Israel did not impose travel bans across the West Bank in response to the bombings, as it has after previous attacks. Such blanket restrictions proved relatively ineffective in preventing attacks and mostly fueled more resentment against Israel. Israeli security forces are relying increasingly on pinpoint attacks on militant leaders, mass arrests and a network of informers.
Security officials said there was concern that a rash of Palestinian attacks could sabotage Sharon's planned withdrawal from the Gaza Strip and parts of the West Bank in 2005. Hard-liners have argued a pullback would make it easier for Palestinians to attack Israel.
Israeli military analysts said Beersheba became a target of suicide bombers for the first time because their paths to Israeli cities in the north have been blocked by the separation barrier.
About one-quarter of the complex of fences, walls, trenches and barbed wire has been completed, along the northern part of the West Bank.

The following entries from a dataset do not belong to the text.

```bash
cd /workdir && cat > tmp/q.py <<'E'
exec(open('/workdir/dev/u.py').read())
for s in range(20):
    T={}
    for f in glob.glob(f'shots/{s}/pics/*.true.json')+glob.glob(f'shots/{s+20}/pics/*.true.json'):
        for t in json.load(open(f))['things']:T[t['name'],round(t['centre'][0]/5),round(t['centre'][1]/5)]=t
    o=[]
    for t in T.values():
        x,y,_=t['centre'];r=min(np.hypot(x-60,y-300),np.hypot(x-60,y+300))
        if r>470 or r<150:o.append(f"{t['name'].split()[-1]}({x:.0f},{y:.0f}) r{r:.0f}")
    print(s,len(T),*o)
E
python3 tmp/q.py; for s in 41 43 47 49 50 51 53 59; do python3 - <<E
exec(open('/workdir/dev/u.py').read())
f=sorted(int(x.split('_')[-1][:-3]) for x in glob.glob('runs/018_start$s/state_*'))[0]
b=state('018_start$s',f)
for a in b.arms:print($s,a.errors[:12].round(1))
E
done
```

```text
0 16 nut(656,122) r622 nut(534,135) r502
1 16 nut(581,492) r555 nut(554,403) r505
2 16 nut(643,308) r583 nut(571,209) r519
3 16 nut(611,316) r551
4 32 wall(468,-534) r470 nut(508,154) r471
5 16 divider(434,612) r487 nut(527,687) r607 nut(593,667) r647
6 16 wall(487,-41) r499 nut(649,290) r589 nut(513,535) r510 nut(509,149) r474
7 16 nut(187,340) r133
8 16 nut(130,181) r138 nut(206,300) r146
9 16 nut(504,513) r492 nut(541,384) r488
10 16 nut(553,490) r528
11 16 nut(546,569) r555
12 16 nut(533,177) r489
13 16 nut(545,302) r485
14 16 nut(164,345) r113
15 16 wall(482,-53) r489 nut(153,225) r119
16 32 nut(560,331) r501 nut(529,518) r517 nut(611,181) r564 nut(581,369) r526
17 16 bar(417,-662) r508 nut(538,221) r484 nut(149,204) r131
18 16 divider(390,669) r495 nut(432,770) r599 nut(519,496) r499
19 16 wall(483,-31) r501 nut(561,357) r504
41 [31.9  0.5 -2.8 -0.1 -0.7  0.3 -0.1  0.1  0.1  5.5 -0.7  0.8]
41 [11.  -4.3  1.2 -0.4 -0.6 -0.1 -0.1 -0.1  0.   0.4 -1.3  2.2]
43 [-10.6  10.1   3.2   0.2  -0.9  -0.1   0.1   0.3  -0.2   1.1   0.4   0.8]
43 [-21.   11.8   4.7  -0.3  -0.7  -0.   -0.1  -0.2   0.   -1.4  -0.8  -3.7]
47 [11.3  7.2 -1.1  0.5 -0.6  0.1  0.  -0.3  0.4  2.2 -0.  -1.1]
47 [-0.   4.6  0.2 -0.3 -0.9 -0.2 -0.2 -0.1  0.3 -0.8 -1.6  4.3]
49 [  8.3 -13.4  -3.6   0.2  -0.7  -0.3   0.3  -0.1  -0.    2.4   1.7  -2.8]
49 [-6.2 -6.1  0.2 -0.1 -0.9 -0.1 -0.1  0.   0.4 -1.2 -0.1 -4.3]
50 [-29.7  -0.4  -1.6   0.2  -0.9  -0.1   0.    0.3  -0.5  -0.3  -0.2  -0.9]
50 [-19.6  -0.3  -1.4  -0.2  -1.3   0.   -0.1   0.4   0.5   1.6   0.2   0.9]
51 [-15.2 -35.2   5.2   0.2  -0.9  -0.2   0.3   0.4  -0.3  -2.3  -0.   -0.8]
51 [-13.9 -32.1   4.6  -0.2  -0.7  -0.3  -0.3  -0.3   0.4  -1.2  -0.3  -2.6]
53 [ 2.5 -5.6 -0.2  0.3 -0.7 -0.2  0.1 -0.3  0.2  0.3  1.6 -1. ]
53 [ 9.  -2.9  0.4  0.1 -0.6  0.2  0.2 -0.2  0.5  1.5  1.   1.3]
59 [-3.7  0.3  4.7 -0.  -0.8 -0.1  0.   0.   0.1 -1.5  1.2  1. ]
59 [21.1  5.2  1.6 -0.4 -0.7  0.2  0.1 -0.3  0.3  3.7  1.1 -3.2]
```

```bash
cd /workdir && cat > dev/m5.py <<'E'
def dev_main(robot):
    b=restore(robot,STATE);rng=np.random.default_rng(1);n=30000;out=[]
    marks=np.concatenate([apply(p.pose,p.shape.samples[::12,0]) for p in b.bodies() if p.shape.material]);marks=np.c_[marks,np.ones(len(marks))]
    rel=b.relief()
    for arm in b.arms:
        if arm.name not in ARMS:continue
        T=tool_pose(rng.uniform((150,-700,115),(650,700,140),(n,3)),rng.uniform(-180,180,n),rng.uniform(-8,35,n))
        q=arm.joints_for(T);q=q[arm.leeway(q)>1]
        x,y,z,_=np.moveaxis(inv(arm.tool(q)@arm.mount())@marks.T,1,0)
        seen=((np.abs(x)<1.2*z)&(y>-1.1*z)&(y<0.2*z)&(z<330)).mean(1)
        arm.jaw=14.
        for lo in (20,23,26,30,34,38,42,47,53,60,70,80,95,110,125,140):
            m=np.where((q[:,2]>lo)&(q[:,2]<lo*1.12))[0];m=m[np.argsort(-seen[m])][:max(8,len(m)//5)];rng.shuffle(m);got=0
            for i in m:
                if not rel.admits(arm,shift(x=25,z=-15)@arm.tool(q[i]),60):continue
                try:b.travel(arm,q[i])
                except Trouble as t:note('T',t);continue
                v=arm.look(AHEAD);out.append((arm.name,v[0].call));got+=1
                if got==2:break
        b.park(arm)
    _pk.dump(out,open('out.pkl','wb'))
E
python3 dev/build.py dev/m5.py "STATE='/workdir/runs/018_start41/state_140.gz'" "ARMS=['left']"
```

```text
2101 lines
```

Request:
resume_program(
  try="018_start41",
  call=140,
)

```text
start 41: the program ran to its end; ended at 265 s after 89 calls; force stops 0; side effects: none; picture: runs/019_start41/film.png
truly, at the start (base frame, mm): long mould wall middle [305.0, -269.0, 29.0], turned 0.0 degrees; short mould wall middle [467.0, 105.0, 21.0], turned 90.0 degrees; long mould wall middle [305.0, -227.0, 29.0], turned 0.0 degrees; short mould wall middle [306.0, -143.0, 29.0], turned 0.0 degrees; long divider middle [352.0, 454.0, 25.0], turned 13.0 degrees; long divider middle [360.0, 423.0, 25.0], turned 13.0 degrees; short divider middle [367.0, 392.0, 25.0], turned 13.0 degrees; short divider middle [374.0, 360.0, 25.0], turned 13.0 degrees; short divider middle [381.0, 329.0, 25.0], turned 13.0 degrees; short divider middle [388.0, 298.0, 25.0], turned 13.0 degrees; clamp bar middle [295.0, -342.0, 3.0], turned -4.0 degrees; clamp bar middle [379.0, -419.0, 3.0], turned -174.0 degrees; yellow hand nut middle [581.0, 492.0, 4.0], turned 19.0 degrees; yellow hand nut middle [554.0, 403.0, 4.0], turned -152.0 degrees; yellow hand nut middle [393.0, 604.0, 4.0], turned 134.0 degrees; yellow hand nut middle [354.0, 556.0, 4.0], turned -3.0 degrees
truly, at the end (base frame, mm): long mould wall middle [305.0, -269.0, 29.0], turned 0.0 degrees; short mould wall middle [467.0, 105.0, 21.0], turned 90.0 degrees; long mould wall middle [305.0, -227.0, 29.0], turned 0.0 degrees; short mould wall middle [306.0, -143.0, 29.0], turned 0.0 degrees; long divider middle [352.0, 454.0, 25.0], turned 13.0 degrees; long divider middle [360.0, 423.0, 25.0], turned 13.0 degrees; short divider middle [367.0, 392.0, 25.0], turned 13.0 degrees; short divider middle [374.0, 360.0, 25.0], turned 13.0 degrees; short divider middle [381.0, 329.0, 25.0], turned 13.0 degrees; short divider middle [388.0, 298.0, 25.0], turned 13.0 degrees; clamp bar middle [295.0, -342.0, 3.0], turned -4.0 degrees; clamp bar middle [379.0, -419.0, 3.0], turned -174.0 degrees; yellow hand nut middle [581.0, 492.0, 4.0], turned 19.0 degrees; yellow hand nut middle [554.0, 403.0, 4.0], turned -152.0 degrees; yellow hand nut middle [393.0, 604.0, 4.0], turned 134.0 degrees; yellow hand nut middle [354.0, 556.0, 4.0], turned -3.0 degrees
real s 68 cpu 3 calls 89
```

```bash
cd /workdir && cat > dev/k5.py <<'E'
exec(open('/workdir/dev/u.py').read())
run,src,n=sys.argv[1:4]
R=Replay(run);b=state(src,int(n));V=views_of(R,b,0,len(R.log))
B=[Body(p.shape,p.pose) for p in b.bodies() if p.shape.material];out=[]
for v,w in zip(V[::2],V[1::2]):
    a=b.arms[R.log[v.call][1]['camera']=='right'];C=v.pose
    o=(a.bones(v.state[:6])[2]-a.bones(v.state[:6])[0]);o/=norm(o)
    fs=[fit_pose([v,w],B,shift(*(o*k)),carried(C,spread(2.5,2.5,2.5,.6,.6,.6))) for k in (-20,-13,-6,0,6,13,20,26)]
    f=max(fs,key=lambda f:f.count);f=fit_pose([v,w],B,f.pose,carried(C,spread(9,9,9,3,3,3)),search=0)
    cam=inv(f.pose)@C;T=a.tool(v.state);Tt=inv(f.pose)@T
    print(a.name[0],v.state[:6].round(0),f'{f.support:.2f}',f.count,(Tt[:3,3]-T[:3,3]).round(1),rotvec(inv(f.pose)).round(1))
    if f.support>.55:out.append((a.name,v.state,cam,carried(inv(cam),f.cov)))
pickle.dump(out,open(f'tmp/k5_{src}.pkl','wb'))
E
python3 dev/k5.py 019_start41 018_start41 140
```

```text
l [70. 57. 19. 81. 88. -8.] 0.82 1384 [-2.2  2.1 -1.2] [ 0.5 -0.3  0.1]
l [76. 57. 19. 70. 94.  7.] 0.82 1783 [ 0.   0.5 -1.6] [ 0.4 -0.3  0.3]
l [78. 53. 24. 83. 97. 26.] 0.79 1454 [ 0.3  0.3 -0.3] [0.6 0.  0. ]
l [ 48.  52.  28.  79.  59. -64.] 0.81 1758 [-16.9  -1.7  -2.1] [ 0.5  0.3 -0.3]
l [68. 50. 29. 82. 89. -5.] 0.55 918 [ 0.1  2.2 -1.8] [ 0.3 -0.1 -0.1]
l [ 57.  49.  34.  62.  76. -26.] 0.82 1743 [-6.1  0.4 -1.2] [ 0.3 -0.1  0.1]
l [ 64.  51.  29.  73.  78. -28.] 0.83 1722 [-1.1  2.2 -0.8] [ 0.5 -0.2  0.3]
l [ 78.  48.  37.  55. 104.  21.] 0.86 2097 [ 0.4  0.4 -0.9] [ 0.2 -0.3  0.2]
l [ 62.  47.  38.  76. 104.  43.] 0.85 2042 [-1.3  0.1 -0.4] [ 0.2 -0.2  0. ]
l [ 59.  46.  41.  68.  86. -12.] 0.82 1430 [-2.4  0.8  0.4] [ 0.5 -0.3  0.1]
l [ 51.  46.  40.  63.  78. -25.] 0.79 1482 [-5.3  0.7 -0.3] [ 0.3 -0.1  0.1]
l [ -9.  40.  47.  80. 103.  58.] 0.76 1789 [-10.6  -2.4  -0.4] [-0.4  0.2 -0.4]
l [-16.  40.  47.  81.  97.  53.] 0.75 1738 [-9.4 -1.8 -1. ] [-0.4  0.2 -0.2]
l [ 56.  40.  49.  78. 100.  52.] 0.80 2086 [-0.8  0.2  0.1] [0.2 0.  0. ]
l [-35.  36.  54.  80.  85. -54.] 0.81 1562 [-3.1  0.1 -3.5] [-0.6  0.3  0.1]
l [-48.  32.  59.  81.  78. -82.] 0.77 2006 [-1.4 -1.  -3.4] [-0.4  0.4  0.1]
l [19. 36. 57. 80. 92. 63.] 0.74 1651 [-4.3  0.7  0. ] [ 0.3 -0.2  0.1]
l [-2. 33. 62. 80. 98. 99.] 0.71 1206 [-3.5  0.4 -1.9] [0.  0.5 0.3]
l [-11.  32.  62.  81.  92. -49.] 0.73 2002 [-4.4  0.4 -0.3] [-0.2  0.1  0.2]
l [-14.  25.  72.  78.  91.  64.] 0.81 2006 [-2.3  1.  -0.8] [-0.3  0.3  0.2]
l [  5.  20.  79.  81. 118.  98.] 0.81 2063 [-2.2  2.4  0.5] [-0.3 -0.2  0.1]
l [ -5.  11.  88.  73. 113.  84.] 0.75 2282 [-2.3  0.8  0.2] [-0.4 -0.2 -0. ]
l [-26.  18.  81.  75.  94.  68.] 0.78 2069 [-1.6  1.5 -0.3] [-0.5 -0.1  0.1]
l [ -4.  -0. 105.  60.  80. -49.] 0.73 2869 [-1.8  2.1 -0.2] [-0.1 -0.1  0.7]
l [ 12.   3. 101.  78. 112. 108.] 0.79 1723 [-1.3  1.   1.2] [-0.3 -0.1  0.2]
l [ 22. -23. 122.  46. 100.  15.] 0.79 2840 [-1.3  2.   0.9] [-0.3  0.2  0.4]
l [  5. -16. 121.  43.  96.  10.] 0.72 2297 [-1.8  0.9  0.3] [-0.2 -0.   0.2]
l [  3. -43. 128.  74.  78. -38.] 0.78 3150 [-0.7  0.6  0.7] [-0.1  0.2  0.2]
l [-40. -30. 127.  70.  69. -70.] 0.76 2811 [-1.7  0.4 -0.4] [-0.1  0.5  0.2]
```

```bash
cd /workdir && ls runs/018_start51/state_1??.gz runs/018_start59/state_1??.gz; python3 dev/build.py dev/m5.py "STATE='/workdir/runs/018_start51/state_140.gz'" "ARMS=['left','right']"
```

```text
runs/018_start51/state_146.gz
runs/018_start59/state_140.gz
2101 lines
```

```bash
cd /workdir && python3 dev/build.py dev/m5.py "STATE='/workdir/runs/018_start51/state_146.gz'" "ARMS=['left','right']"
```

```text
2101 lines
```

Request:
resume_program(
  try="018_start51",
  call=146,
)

Work has not progressed in the southern section opposite Beersheba, a normally quiet Negev Desert city of 200,000 people.
Appeals by Palestinians have held up the work in several locations, and Israel's Supreme Court ordered the government to reroute the barrier closer to the line between Israel and the West Bank to reduce hardships on Palestinians villages and towns.
A Hamas cell in the West Bank city of Hebron claimed responsibility for Tuesday's bombings, identifying the bombers as Ahmed Kawasmeh, 26, and Nassim Jabari, 22. They had known each other for years and were members of a secretive Hamas cell led by Kawasmeh's cousin, Imad, a top fugitive.
The Kawasmeh clan is one of the largest in Hebron, and has dispatched five suicide bombers in recent years. Israeli troops destroyed Ahmed Kawasmeh's family apartment, arrested three of his brothers and sealed off Hebron.